In this study we have considered a wide range of empirical cases of workplace democratization—spanning several countries, ideological systems, and degrees of democratization. Included in that set are several worker-owned and worker-managed firms in the United States which we investigated first-hand. Utilizing that broad data base we were able to begin answering questions that are basic to the field: what is necessary for successful, ongoing democratization of the workplace? And what are democratization's principal sources of failure? Our strategy was to seek the minimal number of components that could account for the maintenance and success of democratization in a profit-making firm.
For the present, the analysis has been confined to factors internal to the firm, which proved to be sufficiently complex for the scope of a single study. We found that separating internal from external factors for the purposes of analysis was conceptually feasible and was not seriously challenged by the case material. Yet the model generated herein was kept open to—and appears quite capable of extension to—include those external factors. Indeed, that is one of our goals for subsequent research.
The primary focus in this study was political: the issues of management, power, and decision-making within the firm.

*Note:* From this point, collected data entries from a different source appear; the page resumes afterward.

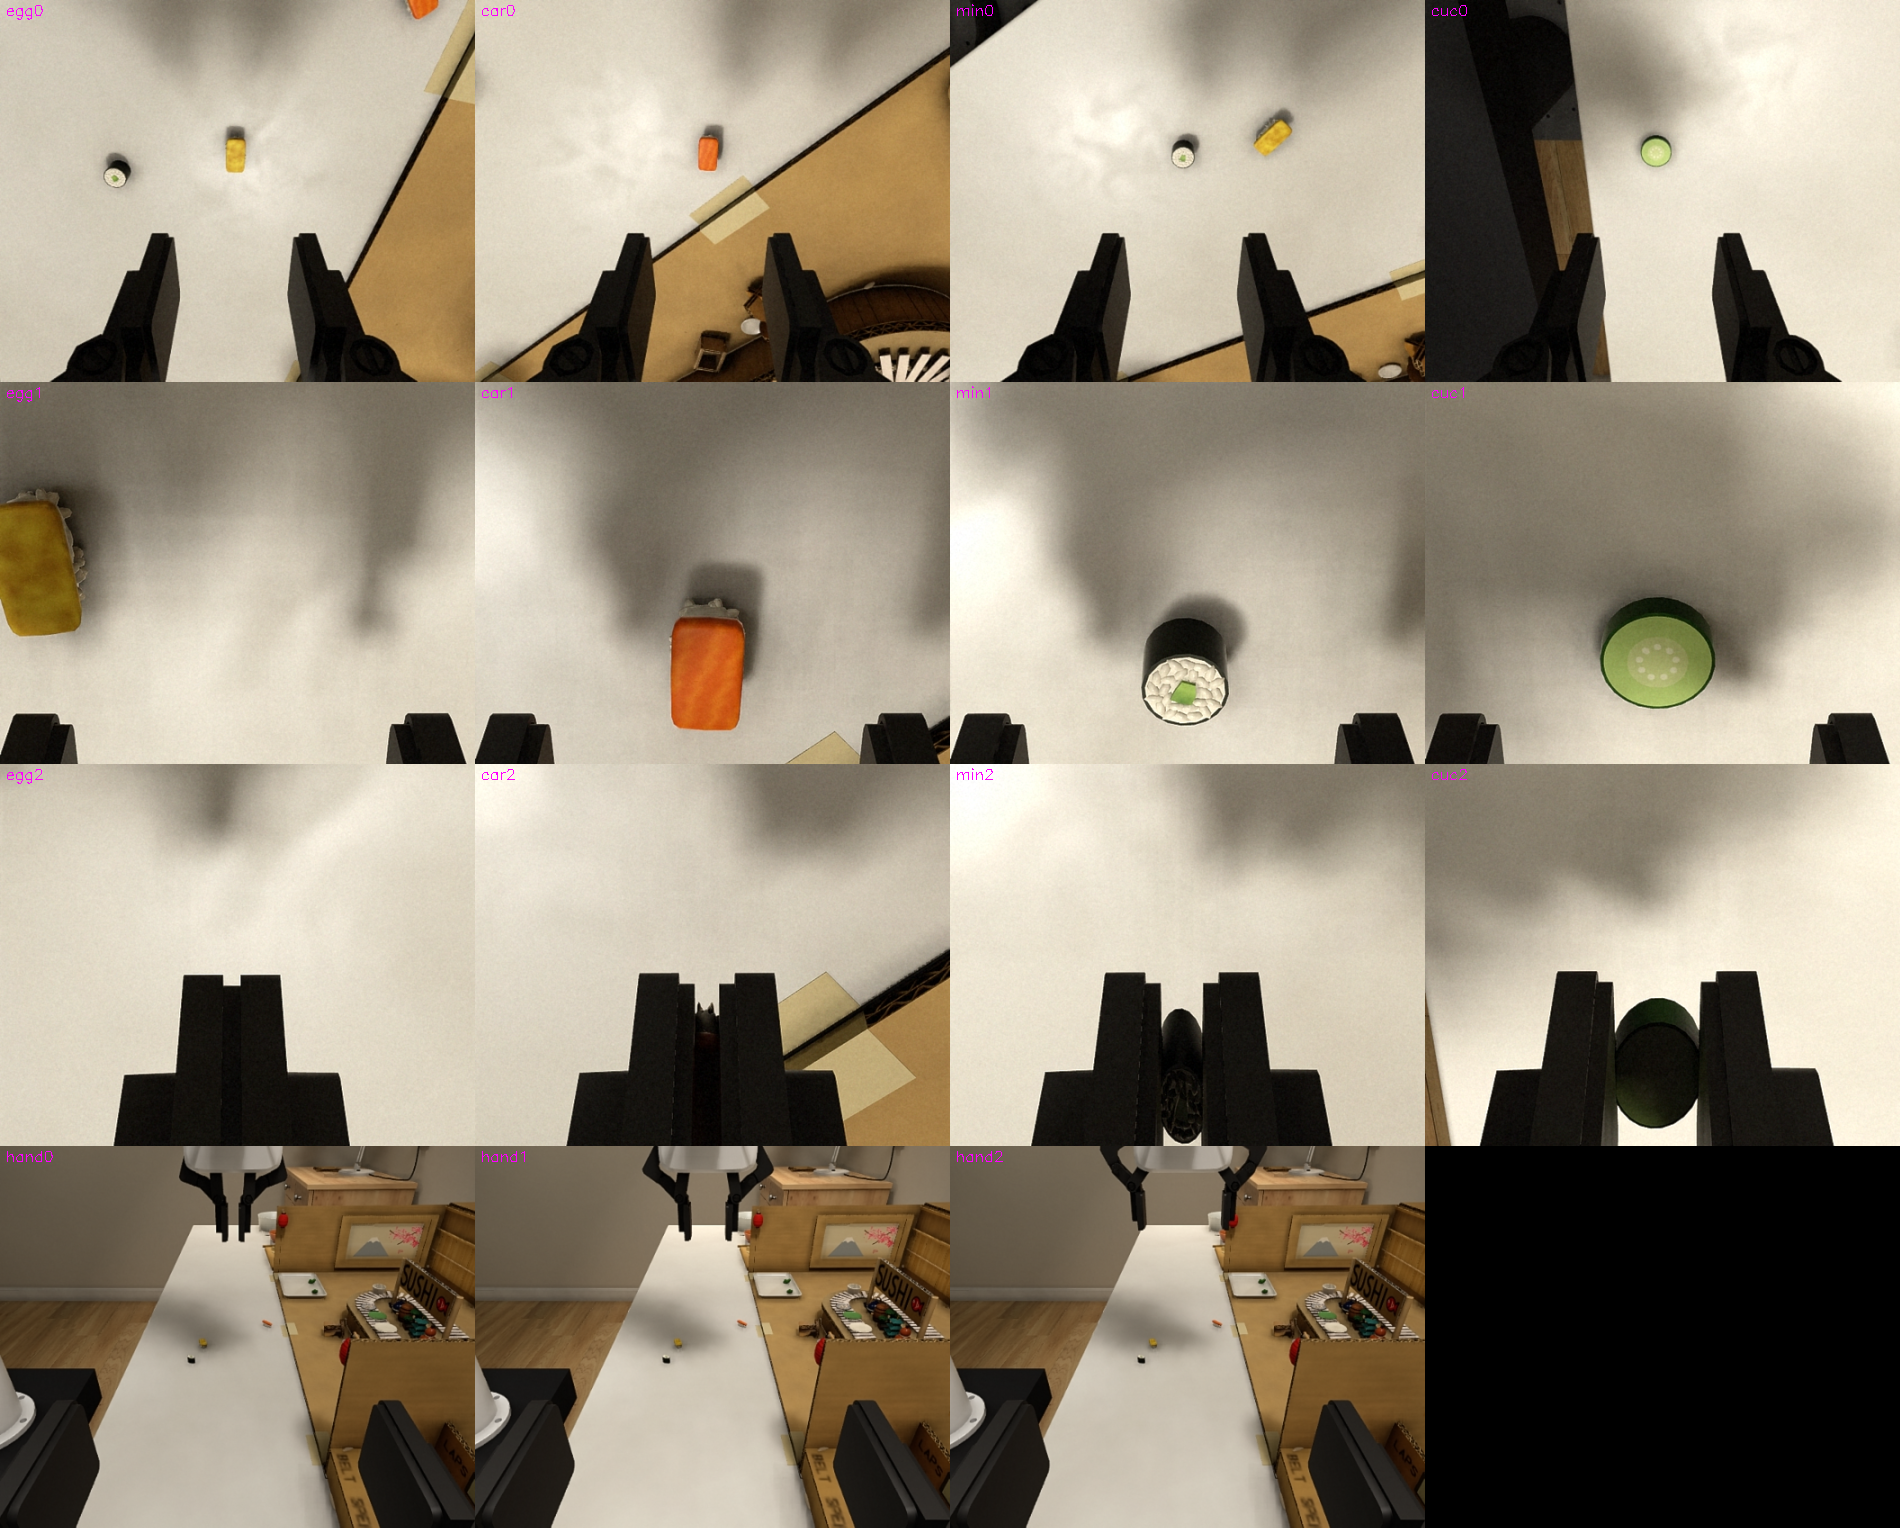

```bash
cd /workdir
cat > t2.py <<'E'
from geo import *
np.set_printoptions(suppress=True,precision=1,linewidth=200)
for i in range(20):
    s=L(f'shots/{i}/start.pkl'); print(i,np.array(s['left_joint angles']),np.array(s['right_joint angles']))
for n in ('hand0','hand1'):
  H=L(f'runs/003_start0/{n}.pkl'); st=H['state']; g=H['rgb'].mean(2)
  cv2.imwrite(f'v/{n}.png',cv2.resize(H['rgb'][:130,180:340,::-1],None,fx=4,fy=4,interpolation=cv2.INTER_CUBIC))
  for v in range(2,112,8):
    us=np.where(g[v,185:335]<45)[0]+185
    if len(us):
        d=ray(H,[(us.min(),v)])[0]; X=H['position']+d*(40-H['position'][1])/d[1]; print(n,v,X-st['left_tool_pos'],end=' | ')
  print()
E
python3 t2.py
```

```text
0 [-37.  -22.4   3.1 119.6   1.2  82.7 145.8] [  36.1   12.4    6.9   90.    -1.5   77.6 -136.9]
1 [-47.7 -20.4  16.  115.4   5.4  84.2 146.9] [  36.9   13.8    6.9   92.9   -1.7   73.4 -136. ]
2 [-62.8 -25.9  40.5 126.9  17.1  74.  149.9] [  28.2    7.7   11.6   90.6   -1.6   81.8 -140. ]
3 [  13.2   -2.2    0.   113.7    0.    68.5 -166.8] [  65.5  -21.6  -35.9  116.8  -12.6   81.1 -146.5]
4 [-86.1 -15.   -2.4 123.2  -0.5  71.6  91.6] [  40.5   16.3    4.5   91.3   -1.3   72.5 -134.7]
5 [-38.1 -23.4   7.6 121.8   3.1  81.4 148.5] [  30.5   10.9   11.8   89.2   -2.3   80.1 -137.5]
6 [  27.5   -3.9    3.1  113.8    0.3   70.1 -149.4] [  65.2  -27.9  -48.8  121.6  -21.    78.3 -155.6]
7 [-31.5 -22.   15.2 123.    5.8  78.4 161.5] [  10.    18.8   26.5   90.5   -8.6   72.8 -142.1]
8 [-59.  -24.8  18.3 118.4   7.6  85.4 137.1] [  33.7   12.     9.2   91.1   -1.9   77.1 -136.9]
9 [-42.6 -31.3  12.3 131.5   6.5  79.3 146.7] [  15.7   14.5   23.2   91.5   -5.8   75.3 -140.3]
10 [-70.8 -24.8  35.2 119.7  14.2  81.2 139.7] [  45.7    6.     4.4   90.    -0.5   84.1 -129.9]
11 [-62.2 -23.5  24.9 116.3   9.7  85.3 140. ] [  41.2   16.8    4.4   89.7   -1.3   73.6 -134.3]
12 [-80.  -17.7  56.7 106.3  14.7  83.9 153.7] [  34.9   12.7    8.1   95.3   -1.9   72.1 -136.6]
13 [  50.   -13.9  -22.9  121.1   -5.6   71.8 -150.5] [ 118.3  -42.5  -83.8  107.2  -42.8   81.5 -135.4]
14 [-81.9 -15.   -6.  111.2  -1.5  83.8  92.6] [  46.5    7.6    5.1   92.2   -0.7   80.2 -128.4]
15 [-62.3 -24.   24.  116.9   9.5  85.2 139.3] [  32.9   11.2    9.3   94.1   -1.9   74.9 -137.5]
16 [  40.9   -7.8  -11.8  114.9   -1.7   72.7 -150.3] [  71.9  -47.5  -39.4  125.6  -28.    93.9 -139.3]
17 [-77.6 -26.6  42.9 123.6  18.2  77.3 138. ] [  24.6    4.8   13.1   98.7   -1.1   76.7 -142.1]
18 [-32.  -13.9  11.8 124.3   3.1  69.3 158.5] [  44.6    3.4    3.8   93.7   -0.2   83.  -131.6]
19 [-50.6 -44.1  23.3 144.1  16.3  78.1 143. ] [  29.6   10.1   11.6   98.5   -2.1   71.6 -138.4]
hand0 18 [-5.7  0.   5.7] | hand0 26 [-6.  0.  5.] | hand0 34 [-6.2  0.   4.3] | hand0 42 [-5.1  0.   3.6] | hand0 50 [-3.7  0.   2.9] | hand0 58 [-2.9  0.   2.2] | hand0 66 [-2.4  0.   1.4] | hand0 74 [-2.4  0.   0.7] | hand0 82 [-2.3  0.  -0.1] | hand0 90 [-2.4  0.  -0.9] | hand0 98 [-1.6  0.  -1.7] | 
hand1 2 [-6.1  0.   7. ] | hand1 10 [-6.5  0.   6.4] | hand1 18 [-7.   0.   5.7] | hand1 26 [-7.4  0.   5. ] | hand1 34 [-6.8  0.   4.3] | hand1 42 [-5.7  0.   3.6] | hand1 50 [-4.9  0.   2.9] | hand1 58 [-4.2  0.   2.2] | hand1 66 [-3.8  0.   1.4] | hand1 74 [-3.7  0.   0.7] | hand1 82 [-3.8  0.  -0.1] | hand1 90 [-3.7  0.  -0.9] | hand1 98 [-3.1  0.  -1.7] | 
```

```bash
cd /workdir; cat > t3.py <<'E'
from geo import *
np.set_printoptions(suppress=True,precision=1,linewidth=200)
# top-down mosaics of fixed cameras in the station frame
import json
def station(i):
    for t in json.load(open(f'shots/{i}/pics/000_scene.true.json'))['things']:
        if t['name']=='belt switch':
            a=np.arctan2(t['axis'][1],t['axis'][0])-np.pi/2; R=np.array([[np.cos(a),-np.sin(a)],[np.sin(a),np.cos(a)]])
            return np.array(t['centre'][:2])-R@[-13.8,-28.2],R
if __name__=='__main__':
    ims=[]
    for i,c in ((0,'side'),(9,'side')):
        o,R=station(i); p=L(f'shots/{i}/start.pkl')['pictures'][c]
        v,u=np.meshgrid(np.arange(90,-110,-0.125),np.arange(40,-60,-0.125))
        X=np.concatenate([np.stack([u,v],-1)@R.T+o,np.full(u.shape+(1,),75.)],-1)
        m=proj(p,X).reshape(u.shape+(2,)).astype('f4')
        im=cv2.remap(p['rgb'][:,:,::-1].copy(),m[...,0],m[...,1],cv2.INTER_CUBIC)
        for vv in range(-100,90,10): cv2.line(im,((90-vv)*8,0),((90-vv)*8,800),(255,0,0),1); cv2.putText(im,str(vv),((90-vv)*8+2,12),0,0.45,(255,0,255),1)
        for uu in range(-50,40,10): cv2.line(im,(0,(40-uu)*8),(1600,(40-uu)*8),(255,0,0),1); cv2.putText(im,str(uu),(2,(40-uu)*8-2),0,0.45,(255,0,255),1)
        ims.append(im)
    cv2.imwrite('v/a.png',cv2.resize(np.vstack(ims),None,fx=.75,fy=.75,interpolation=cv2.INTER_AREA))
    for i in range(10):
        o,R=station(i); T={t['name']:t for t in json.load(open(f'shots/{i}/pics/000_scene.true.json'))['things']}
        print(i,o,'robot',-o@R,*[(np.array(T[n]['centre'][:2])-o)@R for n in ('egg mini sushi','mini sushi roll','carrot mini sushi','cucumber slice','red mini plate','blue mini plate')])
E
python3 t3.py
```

Economic questions were not neglected, but we confined our analysis to those that most directly bear on the question of worker-manager relations (e.g., wages, productivity, creation and distribution of the surplus). Psychological factors emerged as crucial to certain parts of the management process and so were given due consideration, especially since workers' motivation to participate emerged as a central link between factors conditioning success or failure of democratization in the workplace. Though we were concerned with workers' motivation, this was not a study in the tradition of worker satisfaction and dissatisfaction that has evolved in contemporary social psychology (e.g., Smith et al., 1969; Brayfield and Rothe. 1951; Herzberg et al., 1959). Finally, our primary focus on political interactions meant that we gave little attention to technological factors affecting the work-process and the worker's situation within that process.
The method of our study was to integrate the vast case literature by constructing an inductive model. We aimed to keep the model as simple as possible, while developing it with contrasting case material in order to make it as inclusive as possible. Four criteria were employed to delimit the region the model would have to fill: systemic viability, economic viability, democratic and humanizing processes of management (pages 8-9).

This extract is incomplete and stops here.